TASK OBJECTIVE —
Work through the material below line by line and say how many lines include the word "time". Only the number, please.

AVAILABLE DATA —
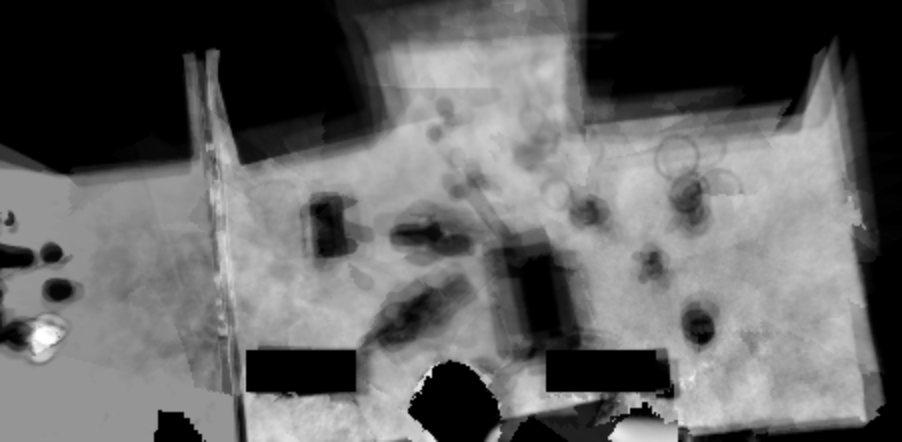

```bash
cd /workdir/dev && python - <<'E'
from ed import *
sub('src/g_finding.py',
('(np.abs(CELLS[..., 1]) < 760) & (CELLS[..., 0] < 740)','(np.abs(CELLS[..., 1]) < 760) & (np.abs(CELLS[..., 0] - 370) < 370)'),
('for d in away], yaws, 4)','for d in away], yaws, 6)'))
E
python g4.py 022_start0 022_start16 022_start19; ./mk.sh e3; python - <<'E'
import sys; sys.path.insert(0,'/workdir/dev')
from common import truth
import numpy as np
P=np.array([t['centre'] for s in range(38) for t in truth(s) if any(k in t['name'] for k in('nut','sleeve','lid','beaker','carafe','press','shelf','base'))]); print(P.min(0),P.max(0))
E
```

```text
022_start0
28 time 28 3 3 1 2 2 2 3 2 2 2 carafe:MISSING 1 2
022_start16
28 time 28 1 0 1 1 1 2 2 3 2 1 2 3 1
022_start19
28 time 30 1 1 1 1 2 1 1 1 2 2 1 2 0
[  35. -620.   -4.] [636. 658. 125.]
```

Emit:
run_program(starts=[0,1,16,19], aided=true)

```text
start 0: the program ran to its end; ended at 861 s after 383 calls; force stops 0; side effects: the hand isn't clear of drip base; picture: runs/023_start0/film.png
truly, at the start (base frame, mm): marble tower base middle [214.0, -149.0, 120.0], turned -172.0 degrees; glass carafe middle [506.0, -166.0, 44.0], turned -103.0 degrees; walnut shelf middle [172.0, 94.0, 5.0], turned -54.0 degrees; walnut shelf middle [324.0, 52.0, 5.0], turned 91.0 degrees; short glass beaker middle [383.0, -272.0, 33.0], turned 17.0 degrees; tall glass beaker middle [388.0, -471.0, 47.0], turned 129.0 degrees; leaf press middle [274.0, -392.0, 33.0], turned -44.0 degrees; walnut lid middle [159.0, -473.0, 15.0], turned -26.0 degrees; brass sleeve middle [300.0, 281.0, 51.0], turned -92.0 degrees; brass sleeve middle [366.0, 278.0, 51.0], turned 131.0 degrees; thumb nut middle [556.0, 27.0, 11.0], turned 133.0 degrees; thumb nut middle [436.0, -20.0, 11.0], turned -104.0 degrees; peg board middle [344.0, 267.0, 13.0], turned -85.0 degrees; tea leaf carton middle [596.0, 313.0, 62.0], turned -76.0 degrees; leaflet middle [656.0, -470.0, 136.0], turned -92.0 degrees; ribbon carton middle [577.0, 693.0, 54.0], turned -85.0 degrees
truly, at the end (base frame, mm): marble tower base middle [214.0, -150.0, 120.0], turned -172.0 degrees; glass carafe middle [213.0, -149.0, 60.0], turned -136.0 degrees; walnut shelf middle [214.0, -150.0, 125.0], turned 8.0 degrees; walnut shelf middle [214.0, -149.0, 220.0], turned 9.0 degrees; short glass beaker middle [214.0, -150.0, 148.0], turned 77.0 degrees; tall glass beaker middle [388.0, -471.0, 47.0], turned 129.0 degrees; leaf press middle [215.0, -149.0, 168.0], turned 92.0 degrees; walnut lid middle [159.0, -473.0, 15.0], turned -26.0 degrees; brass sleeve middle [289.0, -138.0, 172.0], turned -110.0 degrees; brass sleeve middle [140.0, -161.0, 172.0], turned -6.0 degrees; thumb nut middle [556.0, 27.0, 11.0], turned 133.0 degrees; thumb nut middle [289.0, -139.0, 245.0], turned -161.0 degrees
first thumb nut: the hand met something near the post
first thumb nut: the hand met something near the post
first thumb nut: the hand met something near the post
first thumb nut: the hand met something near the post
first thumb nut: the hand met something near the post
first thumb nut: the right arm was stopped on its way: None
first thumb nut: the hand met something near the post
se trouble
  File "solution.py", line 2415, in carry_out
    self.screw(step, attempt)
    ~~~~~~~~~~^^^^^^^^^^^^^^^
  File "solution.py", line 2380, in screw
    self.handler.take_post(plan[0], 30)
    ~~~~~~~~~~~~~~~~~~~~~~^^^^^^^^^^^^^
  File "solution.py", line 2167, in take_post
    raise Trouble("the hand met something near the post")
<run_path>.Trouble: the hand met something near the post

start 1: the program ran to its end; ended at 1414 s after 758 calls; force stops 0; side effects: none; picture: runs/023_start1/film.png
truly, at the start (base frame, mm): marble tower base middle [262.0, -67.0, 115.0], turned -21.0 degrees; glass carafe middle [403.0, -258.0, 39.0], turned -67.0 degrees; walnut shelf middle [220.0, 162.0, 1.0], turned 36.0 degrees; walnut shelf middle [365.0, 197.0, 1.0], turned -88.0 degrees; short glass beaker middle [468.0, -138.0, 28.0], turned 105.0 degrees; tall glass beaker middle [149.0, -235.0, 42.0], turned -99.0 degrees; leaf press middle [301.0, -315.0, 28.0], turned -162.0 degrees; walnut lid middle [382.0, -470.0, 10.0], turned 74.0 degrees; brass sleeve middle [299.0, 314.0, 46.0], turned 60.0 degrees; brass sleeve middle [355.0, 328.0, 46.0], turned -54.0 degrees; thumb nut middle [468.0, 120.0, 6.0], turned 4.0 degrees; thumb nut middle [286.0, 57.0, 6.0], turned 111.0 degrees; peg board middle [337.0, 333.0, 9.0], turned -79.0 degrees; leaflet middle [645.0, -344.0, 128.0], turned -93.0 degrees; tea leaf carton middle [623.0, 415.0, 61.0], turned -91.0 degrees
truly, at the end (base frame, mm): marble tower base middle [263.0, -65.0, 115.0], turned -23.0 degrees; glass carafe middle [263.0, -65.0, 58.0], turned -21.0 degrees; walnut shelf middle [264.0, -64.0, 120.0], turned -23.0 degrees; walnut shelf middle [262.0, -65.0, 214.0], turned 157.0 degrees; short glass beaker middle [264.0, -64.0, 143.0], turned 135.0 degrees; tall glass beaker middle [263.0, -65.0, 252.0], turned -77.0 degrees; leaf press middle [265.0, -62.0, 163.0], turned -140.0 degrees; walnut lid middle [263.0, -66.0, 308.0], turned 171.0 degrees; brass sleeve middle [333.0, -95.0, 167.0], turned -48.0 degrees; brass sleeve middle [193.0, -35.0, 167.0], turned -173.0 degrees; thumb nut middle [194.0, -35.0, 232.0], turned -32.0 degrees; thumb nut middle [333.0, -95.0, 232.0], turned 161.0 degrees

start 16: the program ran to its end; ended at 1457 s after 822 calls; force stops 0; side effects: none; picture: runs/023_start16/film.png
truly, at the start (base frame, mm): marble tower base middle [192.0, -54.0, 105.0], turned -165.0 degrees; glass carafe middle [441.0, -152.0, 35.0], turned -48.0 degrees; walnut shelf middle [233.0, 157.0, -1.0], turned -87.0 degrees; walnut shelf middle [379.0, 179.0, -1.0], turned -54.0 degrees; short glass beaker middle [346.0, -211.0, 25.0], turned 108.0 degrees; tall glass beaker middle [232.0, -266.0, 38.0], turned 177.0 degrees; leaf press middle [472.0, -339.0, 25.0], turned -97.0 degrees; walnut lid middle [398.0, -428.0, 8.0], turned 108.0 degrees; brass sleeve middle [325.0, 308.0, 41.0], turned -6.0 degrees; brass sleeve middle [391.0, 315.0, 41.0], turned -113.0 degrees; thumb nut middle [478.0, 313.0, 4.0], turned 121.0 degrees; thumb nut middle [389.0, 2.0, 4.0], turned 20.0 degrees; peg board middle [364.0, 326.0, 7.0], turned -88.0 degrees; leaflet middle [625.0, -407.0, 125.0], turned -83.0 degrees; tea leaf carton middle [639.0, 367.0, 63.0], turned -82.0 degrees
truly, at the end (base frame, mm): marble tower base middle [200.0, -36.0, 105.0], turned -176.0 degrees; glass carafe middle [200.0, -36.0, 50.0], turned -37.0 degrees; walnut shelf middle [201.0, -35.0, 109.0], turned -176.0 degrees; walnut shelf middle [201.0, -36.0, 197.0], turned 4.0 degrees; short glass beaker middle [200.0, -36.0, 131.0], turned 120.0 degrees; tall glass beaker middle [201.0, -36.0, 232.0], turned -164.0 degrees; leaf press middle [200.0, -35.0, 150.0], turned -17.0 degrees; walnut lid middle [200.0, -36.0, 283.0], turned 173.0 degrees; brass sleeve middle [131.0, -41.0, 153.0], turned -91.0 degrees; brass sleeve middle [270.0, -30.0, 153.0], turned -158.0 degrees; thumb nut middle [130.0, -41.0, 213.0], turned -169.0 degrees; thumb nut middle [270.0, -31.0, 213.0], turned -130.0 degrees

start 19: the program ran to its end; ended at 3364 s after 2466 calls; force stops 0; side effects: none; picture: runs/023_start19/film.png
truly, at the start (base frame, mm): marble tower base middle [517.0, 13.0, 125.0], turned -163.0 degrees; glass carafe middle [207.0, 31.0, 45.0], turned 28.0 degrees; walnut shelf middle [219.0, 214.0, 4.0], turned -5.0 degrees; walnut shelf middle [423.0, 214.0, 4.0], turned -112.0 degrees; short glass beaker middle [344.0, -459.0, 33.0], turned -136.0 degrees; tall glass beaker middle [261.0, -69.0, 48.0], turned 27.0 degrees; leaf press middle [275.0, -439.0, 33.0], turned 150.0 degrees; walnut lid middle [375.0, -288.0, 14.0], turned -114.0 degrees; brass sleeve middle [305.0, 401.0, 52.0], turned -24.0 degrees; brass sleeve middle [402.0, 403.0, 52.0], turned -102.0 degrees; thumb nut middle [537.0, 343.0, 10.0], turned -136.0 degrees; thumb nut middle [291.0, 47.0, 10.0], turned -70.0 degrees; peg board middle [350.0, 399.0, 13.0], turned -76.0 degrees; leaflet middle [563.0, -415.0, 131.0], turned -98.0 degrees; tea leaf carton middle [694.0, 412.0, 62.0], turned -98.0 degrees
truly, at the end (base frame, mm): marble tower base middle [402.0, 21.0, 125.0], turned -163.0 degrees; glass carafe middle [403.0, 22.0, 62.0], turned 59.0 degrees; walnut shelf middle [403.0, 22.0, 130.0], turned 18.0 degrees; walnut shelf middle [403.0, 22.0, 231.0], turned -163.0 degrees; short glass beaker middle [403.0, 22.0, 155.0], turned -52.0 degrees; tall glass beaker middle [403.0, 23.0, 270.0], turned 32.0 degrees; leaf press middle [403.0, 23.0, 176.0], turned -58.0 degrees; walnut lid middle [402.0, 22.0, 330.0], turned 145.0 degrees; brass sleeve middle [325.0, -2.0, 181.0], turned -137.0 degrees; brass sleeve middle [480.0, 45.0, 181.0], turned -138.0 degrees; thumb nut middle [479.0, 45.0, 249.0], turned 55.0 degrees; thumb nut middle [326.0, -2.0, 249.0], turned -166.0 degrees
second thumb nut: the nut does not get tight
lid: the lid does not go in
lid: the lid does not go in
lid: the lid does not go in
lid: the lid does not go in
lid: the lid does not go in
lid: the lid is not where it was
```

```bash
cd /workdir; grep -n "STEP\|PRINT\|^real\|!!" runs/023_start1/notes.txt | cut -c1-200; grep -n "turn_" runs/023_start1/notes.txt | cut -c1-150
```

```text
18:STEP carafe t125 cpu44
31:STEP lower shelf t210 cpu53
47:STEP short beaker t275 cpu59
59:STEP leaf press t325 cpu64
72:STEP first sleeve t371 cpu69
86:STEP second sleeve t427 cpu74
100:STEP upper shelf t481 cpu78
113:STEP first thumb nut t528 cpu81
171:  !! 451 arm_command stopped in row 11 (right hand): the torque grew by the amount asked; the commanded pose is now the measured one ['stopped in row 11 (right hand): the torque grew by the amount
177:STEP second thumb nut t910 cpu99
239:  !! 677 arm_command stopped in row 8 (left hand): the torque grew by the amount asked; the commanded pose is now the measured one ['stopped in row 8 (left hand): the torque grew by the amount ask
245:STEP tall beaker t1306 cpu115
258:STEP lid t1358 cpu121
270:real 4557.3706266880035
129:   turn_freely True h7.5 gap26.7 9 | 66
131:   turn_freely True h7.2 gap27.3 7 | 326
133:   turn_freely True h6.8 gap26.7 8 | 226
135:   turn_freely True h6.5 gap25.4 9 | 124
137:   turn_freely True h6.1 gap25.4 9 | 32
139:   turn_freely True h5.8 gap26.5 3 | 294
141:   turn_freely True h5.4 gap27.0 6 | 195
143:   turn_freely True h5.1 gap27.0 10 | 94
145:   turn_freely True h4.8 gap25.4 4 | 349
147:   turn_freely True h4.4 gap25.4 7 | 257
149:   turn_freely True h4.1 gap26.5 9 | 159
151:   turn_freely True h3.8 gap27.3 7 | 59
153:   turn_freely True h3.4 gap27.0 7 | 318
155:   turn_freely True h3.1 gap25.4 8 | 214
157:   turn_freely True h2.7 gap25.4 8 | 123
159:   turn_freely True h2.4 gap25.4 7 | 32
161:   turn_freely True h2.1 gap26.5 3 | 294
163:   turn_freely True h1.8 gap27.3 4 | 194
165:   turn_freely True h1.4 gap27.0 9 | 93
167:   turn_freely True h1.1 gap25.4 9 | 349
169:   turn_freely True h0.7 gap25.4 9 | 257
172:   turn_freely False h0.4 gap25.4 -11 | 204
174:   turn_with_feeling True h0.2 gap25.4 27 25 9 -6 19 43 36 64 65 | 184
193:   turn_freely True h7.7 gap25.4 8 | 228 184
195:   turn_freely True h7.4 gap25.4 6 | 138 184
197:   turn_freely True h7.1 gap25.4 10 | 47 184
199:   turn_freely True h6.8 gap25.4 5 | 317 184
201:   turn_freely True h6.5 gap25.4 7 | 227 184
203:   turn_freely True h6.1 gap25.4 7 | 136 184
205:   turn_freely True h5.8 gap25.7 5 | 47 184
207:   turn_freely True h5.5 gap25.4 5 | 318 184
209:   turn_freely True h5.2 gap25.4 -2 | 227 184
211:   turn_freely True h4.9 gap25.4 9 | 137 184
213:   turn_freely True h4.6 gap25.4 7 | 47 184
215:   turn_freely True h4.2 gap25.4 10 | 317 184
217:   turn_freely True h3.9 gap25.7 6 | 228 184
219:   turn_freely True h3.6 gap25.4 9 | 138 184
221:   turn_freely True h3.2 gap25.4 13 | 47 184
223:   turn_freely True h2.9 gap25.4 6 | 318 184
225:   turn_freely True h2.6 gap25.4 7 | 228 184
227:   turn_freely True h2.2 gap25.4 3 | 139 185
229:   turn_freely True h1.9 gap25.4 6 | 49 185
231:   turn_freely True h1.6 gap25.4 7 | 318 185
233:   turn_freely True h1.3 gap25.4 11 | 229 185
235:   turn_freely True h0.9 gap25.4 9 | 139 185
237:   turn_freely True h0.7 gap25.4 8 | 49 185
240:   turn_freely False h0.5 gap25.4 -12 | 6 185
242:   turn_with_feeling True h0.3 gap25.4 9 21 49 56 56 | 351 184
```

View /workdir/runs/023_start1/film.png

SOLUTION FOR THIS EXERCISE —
3